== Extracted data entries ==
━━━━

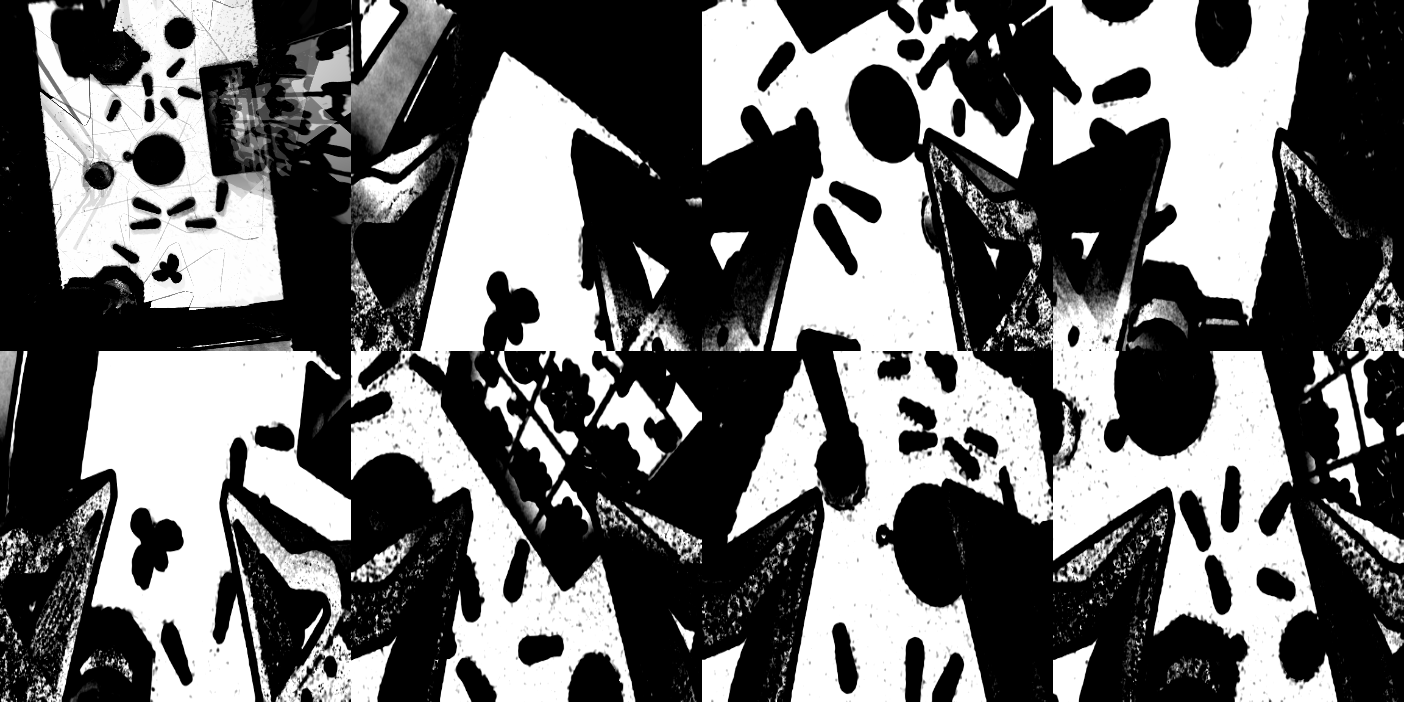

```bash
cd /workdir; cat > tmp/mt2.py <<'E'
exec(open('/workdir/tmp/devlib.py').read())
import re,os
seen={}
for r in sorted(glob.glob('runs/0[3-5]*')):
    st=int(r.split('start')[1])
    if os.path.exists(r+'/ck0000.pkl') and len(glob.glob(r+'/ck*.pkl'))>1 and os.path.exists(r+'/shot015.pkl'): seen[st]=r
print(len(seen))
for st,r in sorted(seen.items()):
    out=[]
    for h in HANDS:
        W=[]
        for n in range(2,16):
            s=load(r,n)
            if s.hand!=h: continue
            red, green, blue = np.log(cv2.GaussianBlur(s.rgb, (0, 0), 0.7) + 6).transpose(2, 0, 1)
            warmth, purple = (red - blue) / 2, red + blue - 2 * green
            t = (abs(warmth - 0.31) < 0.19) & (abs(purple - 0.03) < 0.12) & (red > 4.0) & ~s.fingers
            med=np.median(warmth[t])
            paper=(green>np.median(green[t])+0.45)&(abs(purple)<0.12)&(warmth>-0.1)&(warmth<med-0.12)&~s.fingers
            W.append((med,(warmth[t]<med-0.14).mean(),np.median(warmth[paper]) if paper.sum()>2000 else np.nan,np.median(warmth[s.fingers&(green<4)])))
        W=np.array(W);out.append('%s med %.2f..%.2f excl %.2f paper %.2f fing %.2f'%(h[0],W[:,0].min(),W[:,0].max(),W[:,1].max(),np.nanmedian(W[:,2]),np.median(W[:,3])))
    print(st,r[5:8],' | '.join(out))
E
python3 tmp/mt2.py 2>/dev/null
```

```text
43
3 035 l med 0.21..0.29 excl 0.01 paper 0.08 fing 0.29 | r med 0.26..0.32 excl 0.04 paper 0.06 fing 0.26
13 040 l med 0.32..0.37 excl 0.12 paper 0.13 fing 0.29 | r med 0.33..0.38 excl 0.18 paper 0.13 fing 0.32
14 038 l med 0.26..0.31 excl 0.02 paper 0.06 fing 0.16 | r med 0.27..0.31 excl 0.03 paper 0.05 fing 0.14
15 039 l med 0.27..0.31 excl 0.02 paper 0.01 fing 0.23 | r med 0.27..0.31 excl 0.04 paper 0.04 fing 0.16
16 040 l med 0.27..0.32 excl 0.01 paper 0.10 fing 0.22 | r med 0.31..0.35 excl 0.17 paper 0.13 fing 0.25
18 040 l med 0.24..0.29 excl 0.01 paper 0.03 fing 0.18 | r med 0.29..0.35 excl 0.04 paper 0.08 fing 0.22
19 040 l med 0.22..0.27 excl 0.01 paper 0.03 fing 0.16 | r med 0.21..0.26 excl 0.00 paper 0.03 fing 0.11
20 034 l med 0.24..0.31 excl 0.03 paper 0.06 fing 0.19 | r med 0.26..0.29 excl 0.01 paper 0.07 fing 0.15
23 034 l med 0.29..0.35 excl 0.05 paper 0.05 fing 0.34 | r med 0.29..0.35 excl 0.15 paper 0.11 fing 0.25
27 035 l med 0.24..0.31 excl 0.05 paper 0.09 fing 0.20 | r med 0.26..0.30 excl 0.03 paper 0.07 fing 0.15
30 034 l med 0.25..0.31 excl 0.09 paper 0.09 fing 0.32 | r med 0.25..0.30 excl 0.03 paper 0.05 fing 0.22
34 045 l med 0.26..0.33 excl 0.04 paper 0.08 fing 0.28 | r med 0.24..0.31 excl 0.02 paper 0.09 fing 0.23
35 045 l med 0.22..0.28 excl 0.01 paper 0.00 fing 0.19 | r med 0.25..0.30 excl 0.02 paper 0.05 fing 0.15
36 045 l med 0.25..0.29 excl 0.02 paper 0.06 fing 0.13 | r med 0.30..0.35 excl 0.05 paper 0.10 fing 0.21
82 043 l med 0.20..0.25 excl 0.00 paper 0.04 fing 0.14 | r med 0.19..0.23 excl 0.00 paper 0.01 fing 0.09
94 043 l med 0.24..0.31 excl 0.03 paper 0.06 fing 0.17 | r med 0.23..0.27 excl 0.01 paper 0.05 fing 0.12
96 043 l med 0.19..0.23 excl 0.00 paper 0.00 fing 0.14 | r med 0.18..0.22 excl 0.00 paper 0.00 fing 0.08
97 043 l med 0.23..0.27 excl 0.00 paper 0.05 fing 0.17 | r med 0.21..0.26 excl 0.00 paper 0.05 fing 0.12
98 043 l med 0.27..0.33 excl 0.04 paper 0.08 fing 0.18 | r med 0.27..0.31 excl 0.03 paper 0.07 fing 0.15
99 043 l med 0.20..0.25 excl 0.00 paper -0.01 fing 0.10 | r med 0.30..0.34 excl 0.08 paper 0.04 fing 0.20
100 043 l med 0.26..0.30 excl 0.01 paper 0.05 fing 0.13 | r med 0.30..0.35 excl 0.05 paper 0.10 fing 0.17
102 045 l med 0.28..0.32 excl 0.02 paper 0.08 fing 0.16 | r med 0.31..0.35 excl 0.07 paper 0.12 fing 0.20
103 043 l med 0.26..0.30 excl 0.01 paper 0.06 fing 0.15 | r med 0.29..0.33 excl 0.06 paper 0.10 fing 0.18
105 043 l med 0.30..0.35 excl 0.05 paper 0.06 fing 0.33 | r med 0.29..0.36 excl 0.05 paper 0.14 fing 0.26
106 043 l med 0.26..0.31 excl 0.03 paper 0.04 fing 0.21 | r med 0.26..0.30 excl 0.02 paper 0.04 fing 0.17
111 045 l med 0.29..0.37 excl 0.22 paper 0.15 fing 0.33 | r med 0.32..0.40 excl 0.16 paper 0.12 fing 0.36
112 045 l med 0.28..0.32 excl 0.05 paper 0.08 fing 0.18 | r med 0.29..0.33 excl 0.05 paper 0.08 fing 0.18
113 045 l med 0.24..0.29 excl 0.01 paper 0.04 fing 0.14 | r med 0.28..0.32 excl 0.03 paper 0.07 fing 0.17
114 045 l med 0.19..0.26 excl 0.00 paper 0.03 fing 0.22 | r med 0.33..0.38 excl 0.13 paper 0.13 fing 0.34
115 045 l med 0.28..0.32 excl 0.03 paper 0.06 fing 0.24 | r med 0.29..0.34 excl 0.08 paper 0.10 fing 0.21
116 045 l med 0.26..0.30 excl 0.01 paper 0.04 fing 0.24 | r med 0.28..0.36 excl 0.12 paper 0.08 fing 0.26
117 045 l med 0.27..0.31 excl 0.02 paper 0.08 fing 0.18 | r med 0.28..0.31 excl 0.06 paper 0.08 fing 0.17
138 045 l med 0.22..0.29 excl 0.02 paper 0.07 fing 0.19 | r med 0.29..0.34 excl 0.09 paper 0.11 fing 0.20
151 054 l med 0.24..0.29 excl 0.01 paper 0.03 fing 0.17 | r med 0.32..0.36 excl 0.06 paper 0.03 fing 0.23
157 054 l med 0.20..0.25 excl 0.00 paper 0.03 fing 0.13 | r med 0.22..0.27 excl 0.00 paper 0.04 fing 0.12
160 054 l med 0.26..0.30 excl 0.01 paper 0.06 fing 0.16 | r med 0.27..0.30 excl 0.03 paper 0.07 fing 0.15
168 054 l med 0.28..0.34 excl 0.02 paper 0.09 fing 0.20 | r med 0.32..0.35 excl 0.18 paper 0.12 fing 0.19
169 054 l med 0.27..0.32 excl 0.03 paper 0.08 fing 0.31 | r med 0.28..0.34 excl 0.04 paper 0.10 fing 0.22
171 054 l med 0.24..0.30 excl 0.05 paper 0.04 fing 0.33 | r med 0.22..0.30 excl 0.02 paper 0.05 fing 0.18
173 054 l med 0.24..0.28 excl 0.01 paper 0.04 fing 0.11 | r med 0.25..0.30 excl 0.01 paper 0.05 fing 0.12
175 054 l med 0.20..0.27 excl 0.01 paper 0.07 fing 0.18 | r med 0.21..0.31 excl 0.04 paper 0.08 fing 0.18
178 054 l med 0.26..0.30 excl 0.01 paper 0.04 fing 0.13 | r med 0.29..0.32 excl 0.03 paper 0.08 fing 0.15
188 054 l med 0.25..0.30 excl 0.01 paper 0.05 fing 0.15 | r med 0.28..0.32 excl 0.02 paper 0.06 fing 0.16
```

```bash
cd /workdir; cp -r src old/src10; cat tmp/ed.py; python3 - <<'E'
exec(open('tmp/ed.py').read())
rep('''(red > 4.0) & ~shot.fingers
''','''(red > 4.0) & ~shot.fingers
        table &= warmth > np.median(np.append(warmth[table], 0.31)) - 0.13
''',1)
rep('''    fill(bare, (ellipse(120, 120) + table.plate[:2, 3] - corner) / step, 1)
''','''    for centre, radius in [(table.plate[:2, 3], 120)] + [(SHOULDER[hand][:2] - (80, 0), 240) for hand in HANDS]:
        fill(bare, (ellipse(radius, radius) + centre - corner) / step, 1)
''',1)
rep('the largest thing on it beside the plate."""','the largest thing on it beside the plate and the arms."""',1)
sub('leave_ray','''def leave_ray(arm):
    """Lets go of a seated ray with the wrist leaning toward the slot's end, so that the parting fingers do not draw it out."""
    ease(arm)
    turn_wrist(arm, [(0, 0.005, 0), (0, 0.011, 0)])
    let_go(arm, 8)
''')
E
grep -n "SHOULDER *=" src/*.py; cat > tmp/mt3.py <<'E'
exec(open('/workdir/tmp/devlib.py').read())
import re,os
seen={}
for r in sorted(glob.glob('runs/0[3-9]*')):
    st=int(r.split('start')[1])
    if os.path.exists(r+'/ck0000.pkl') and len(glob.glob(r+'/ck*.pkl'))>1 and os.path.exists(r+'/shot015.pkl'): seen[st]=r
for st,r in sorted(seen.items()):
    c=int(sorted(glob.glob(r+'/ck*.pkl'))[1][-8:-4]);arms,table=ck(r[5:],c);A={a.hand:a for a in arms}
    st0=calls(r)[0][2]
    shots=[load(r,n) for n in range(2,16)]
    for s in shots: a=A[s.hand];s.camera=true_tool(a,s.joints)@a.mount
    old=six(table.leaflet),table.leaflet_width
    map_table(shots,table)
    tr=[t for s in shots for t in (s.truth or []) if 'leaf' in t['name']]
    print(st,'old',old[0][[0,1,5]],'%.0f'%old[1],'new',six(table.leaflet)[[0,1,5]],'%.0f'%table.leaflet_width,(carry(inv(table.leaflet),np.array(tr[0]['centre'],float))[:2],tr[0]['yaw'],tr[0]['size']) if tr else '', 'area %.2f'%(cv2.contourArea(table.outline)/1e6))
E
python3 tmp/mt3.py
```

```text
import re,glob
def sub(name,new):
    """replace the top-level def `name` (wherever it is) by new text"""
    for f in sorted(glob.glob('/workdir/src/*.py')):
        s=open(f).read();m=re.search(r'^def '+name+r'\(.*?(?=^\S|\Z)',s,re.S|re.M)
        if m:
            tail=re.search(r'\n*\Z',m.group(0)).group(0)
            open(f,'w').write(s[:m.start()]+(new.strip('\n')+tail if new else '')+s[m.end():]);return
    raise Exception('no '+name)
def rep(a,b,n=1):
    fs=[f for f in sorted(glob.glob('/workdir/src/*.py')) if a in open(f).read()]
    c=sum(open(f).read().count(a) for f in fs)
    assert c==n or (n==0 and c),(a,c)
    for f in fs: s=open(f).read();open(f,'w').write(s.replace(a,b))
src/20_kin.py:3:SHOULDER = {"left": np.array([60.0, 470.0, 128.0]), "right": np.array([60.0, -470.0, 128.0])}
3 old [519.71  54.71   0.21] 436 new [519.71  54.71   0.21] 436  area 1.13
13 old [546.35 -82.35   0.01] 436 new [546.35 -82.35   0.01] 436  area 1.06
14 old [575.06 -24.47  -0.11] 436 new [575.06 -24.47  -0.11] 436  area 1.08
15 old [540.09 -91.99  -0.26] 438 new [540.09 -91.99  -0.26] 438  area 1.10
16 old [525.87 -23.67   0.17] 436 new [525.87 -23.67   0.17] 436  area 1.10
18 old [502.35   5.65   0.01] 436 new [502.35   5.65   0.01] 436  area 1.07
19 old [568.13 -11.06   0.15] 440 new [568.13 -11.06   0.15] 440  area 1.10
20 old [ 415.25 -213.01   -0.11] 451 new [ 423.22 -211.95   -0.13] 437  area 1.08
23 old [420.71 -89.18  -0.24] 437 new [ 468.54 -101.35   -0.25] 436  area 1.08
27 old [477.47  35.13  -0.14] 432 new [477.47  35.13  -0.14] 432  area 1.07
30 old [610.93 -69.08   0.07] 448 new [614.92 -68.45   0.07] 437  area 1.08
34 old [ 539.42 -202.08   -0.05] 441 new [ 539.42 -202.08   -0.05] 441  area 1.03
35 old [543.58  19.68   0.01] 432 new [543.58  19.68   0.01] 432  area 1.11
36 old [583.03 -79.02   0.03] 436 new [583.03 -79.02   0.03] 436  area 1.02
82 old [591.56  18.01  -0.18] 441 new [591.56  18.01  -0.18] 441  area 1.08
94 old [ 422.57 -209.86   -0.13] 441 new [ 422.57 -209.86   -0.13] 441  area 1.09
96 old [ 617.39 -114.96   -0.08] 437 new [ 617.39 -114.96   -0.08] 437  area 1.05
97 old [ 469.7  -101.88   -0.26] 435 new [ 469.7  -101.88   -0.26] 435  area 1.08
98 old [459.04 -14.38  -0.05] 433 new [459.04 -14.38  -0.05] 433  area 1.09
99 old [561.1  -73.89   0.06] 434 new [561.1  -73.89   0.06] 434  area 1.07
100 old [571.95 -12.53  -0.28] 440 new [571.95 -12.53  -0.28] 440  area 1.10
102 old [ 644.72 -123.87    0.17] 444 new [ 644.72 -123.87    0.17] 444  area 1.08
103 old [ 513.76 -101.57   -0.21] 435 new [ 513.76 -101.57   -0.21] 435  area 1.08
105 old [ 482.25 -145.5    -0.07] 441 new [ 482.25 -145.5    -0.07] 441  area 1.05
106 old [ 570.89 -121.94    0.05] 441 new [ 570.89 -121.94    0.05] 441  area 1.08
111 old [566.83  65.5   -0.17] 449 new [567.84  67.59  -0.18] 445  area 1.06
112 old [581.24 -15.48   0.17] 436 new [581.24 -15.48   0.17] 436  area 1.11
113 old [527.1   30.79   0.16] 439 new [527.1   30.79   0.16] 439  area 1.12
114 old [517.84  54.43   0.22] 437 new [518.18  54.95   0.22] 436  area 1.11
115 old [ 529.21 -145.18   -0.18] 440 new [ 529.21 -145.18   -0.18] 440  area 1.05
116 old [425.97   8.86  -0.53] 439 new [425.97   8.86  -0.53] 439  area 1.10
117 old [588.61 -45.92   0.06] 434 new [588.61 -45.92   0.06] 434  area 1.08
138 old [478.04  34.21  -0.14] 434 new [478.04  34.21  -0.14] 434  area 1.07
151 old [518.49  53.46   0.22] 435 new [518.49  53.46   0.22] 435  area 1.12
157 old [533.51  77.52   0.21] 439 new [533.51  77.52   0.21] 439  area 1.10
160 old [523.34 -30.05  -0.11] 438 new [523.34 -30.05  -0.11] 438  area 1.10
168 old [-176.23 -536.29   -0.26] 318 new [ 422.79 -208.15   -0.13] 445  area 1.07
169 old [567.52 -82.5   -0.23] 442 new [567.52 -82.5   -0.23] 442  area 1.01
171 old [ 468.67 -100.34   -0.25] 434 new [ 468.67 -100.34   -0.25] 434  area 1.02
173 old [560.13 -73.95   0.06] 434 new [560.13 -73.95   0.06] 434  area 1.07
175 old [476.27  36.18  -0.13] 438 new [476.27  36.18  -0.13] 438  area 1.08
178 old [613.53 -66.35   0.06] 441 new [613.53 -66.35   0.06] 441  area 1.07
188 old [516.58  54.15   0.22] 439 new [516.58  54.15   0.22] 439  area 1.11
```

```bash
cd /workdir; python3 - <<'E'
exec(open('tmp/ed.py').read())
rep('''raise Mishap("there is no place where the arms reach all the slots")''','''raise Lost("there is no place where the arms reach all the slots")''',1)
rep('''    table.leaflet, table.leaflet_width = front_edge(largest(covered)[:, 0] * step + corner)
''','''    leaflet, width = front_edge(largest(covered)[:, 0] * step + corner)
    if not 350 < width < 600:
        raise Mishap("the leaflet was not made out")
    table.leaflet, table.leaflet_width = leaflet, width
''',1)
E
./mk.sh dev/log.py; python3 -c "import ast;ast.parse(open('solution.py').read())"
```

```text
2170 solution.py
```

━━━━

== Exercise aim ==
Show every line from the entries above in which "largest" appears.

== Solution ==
rep('the largest thing on it beside the plate."""','the largest thing on it beside the plate and the arms."""',1)
rep('''    table.leaflet, table.leaflet_width = front_edge(largest(covered)[:, 0] * step + corner)
''','''    leaflet, width = front_edge(largest(covered)[:, 0] * step + corner)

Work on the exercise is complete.